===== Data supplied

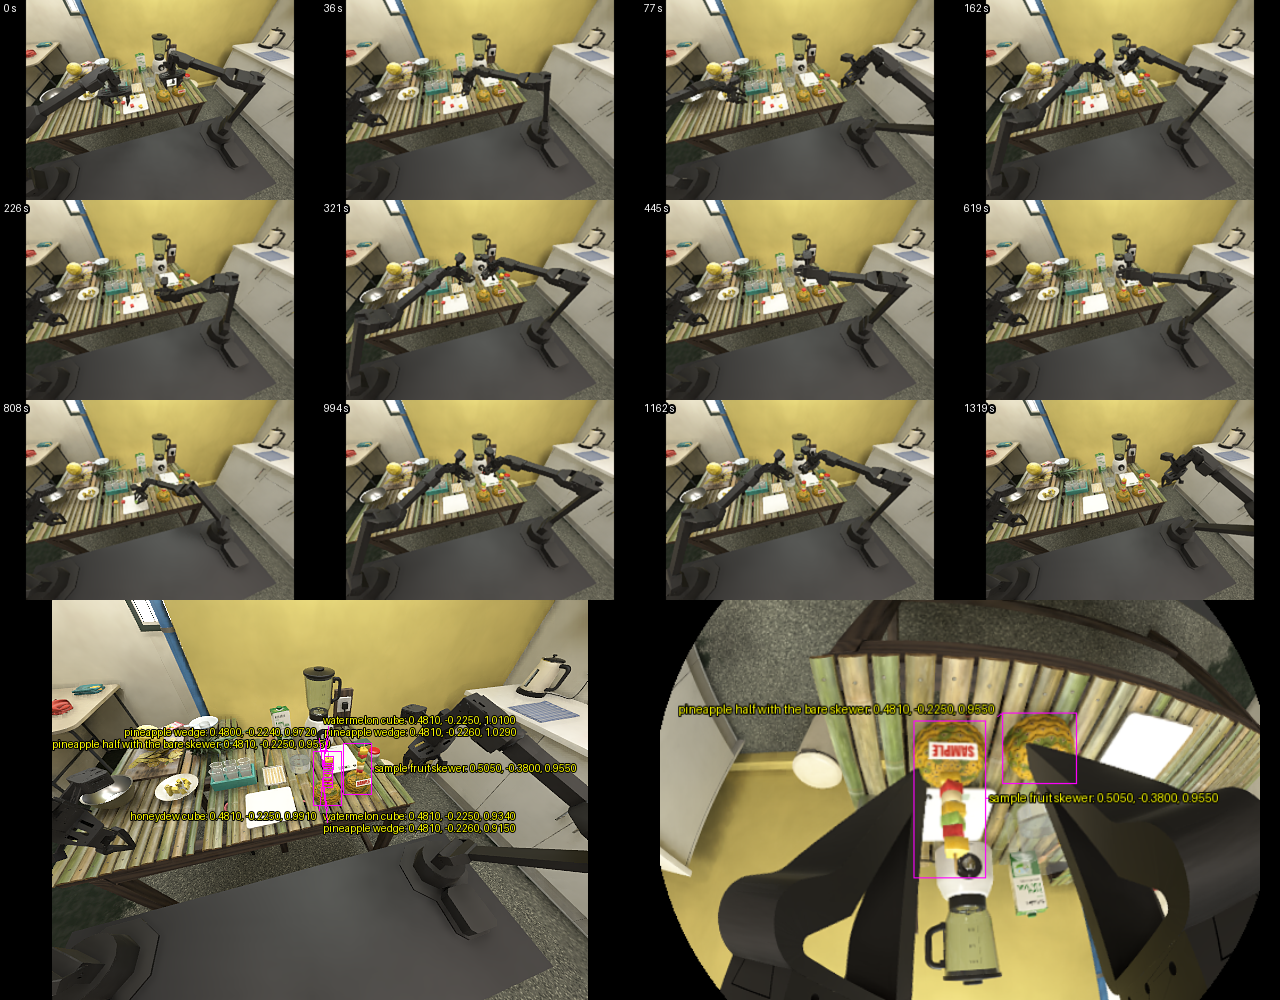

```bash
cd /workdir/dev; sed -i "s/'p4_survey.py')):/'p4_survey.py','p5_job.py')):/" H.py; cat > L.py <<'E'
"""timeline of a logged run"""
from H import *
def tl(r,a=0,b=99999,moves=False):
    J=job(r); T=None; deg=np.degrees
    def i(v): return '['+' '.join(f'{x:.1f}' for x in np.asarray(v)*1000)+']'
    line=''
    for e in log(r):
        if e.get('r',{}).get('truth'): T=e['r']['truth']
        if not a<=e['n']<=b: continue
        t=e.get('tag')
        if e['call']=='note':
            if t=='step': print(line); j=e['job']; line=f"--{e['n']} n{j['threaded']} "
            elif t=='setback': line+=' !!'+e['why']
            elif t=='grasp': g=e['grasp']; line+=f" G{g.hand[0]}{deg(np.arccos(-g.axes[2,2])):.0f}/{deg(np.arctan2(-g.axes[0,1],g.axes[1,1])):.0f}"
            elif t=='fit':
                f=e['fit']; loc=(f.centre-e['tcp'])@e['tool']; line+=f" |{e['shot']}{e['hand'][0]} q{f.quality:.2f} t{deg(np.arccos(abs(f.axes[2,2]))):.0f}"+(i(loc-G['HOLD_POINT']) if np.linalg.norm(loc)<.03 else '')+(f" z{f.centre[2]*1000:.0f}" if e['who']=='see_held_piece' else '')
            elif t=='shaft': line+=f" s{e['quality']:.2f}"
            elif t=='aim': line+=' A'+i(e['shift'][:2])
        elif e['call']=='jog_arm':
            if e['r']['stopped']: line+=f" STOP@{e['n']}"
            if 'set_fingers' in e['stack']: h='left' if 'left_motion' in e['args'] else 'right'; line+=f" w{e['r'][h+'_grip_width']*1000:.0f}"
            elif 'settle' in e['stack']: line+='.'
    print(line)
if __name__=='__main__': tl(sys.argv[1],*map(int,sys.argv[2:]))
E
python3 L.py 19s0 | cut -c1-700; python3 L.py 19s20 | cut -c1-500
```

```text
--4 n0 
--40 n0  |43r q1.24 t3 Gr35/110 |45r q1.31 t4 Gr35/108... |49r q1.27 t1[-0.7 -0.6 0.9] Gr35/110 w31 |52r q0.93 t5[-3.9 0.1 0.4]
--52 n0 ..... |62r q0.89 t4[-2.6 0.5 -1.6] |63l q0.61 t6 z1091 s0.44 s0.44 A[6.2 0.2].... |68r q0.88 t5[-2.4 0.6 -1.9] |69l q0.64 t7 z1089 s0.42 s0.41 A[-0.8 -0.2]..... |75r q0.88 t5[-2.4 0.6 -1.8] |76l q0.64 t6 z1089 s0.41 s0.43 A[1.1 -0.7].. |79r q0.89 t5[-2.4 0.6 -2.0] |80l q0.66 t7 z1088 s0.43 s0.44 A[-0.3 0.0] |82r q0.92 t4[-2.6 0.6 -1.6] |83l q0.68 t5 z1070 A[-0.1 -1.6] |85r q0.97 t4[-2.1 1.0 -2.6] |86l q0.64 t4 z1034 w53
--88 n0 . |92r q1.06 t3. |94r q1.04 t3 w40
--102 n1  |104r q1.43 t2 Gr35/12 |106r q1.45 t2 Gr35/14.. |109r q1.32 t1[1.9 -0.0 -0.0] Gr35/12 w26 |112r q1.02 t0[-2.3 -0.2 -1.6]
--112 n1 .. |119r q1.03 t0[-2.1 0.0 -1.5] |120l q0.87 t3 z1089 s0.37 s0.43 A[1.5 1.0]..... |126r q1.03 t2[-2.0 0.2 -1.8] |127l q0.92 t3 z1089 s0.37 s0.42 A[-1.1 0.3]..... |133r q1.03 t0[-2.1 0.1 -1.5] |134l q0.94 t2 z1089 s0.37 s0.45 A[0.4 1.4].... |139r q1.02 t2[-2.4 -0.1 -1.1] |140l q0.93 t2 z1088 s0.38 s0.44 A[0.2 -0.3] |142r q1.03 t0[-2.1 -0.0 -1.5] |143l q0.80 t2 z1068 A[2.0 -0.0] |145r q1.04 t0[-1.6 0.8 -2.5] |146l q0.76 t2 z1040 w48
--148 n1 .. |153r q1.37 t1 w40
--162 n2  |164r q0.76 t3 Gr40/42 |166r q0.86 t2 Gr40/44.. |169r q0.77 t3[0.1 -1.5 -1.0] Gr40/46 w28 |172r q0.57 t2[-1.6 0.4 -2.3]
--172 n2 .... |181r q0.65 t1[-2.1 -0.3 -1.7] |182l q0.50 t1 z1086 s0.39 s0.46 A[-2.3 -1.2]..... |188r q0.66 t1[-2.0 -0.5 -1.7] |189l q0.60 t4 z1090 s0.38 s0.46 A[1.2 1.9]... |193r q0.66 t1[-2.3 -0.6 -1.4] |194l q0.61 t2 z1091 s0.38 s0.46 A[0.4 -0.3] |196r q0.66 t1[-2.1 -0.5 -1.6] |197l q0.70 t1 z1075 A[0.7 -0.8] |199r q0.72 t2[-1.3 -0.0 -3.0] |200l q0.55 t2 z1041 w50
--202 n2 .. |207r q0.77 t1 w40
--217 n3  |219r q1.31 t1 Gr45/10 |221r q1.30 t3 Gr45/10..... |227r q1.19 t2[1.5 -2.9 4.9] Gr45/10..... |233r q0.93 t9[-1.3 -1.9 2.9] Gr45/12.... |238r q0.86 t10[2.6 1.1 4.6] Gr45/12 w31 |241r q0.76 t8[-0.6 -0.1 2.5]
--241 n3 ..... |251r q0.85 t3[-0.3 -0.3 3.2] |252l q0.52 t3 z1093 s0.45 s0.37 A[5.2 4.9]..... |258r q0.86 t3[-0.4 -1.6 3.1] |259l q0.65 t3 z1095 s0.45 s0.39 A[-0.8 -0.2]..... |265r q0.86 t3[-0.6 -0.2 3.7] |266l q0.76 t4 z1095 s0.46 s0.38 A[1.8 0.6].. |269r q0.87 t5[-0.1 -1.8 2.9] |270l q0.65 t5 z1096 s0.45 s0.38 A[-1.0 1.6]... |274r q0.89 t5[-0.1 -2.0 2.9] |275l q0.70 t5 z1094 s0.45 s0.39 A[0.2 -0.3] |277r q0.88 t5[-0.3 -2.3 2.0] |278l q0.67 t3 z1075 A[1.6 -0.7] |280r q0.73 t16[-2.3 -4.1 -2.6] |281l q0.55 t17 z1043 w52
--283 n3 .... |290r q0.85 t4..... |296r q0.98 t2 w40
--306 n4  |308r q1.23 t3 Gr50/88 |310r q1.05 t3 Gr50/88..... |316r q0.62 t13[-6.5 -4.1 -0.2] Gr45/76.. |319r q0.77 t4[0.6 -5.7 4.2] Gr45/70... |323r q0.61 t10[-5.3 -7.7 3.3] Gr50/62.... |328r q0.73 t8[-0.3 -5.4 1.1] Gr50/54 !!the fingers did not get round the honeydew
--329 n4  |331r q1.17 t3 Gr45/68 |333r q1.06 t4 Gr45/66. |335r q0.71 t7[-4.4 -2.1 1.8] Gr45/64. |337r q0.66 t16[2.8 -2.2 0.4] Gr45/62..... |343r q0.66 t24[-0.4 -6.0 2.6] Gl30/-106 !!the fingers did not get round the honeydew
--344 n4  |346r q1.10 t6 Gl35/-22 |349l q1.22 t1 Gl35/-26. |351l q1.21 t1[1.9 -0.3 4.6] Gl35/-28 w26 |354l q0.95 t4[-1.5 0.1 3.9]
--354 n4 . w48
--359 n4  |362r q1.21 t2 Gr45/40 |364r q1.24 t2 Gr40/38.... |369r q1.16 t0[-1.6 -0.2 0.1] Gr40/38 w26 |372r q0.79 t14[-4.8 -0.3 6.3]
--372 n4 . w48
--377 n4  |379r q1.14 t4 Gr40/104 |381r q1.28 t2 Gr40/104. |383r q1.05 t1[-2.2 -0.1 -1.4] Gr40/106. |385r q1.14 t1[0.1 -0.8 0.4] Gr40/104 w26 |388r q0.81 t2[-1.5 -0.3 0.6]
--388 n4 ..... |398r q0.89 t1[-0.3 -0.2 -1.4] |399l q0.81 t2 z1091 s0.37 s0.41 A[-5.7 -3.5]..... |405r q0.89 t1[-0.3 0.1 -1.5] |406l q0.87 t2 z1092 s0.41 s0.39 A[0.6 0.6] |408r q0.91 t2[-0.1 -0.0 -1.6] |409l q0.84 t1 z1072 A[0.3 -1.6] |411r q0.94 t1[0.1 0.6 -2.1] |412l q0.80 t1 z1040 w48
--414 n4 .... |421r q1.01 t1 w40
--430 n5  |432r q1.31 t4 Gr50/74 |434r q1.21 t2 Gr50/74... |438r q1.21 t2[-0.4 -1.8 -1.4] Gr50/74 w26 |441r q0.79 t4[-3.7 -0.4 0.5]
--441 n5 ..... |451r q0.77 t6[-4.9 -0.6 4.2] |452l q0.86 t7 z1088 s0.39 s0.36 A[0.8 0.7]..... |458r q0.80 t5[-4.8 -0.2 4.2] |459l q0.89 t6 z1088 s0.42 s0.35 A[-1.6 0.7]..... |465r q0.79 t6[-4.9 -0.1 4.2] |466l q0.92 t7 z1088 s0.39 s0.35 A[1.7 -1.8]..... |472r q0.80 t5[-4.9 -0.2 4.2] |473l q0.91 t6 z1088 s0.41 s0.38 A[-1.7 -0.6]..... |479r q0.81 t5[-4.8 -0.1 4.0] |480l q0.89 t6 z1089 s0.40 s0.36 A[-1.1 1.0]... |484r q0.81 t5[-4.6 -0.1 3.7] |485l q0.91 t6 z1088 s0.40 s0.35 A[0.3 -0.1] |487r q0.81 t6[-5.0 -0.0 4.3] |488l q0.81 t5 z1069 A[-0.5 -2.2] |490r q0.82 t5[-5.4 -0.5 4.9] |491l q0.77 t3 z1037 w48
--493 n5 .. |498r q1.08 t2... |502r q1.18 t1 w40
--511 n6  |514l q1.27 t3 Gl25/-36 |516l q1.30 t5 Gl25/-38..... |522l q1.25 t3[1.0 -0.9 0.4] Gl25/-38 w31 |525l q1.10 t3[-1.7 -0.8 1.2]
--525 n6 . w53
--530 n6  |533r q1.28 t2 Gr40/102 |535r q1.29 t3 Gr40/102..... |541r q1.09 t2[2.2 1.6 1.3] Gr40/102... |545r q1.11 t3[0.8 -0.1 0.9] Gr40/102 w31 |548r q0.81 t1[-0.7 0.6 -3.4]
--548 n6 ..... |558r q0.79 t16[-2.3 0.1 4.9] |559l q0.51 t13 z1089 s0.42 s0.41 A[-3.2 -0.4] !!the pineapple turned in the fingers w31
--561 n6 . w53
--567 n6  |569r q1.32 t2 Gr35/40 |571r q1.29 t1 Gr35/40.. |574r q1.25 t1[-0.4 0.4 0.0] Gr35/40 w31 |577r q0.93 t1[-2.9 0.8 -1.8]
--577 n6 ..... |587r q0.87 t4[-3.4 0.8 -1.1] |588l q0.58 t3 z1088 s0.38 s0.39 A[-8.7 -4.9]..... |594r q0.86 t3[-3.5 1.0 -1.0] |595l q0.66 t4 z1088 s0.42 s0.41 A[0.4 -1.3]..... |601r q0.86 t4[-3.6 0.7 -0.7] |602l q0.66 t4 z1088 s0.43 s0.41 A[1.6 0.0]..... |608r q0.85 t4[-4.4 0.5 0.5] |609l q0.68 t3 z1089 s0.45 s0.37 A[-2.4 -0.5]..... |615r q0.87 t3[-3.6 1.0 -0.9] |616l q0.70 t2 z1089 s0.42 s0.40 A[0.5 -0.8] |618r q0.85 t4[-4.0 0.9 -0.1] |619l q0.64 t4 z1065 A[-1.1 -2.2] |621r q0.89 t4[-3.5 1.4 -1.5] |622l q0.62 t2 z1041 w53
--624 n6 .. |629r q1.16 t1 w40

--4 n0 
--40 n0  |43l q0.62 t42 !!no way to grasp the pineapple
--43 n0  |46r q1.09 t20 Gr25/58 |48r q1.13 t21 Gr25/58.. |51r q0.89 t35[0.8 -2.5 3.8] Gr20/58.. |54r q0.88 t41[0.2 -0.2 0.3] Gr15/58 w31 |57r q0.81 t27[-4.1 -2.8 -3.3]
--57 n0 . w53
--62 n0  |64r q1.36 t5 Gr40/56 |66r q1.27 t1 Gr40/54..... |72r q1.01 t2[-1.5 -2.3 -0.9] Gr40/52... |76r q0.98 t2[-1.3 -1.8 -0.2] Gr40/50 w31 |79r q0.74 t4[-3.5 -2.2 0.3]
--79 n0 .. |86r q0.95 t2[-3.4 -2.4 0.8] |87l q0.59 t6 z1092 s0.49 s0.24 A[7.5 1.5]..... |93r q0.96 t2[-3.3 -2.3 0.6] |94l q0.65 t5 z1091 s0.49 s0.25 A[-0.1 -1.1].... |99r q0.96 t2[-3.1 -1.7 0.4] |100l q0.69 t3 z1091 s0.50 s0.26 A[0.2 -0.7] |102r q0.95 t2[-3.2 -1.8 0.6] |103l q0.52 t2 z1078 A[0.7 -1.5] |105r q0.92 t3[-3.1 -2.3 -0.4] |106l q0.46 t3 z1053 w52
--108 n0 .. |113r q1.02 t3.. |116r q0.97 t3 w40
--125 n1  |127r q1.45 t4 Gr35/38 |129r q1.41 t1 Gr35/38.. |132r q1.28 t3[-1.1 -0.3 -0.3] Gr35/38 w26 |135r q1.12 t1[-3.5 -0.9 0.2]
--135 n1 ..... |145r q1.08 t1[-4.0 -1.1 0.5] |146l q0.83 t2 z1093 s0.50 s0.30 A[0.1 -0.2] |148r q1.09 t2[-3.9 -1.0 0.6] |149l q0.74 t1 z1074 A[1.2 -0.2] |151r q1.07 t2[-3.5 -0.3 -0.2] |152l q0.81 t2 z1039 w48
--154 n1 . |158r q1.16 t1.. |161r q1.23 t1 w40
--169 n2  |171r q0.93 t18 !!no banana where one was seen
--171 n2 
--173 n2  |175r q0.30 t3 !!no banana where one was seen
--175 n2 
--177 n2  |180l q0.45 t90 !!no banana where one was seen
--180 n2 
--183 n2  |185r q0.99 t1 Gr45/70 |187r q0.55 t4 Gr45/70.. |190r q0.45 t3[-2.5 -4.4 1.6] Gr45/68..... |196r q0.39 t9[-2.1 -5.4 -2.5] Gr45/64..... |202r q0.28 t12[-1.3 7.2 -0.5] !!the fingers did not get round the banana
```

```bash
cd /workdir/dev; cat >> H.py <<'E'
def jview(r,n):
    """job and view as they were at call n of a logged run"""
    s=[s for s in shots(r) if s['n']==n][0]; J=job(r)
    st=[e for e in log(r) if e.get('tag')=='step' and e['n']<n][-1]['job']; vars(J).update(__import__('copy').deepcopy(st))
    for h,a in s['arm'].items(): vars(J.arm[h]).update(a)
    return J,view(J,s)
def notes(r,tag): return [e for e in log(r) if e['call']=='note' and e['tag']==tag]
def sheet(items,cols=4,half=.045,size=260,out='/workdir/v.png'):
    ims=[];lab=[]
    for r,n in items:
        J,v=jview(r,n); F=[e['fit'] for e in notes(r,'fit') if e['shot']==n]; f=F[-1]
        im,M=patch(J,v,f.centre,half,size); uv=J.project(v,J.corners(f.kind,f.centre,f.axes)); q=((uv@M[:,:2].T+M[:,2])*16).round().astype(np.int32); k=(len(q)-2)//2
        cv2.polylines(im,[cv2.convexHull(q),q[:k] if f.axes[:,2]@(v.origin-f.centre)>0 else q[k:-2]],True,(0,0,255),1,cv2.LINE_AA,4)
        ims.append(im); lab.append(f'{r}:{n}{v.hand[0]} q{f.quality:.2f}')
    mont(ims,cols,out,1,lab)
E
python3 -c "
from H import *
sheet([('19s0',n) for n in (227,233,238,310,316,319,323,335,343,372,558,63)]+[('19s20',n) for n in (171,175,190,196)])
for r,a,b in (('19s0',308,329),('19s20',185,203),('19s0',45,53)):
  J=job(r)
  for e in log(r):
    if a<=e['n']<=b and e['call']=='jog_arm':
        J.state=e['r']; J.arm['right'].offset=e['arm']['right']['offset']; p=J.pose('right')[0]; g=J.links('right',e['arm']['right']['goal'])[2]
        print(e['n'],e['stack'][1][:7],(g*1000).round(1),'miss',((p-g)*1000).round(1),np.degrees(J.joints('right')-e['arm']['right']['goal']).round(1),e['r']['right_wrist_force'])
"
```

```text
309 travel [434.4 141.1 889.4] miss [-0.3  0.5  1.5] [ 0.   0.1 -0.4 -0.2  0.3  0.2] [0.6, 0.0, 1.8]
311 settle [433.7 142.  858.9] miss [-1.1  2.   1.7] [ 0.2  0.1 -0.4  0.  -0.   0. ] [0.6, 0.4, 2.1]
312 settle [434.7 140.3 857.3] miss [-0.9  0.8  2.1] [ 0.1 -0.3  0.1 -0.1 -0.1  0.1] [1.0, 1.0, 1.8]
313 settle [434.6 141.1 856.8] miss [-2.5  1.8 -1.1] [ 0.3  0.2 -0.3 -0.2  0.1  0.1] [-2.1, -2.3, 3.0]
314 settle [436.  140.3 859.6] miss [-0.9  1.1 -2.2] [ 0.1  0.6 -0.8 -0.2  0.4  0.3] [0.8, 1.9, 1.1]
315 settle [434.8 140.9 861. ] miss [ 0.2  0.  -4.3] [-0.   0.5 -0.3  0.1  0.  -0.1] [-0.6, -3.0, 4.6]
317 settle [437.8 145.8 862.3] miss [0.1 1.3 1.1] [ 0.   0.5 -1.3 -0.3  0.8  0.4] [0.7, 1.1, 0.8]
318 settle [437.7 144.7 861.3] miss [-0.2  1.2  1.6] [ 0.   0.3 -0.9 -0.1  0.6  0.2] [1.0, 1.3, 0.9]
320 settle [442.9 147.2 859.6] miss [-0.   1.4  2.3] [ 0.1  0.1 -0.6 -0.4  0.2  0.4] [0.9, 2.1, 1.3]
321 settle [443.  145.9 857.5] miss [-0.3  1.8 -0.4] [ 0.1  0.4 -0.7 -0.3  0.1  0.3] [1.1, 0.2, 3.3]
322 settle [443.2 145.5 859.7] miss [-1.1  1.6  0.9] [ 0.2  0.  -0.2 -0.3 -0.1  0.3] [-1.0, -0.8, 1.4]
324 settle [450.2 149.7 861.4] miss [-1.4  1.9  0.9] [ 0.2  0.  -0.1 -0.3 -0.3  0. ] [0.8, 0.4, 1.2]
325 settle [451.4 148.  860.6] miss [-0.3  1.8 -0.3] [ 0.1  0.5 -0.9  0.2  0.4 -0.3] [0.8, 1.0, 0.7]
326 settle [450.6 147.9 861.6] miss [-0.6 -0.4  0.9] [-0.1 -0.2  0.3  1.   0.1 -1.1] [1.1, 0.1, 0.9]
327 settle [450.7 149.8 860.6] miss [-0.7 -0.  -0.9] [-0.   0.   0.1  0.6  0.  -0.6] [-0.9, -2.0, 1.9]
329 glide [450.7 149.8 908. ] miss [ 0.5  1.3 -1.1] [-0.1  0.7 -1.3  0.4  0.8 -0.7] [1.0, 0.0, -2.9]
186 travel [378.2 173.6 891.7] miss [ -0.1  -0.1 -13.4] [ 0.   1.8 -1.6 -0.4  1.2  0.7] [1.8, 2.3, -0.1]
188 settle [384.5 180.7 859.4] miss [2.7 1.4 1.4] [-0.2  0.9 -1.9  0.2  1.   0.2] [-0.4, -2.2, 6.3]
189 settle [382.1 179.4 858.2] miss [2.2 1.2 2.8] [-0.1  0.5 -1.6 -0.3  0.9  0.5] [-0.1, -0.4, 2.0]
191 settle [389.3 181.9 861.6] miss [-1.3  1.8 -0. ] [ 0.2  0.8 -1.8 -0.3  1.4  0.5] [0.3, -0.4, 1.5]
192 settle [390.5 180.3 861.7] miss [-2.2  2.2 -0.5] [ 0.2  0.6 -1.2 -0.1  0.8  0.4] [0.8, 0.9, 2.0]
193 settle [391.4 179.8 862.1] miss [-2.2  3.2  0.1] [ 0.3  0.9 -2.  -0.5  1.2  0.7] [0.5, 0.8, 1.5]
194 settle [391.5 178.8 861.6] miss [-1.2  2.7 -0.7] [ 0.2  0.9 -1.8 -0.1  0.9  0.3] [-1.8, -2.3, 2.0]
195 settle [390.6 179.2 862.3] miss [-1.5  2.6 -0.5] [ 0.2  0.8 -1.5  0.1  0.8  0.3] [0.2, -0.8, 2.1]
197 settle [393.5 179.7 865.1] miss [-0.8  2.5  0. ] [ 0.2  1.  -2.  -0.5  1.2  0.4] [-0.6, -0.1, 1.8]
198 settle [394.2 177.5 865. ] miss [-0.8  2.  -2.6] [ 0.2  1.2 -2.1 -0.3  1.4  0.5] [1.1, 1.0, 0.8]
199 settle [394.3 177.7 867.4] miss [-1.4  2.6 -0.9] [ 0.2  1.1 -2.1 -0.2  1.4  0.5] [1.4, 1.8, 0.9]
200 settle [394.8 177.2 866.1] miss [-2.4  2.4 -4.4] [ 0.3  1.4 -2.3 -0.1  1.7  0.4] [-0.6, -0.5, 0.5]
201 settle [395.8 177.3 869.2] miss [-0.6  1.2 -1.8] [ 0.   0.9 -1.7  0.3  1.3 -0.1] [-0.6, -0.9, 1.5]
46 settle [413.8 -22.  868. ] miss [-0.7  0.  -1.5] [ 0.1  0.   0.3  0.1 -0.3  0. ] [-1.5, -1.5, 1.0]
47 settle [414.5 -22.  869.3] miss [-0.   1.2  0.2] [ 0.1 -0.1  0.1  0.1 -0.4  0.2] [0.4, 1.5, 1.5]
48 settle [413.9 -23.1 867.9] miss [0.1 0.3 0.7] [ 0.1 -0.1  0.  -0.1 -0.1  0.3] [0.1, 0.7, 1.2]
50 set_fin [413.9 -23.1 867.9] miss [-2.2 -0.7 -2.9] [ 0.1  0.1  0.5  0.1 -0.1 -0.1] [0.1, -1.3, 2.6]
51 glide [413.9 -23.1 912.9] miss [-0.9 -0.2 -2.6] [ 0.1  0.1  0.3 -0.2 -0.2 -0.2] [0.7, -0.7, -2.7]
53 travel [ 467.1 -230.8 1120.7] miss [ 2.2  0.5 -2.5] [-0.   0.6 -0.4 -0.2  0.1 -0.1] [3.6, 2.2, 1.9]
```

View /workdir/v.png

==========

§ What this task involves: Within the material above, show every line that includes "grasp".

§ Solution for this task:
            elif t=='grasp': g=e['grasp']; line+=f" G{g.hand[0]}{deg(np.arccos(-g.axes[2,2])):.0f}/{deg(np.arctan2(-g.axes[0,1],g.axes[1,1])):.0f}"
--40 n0  |43l q0.62 t42 !!no way to grasp the pineapple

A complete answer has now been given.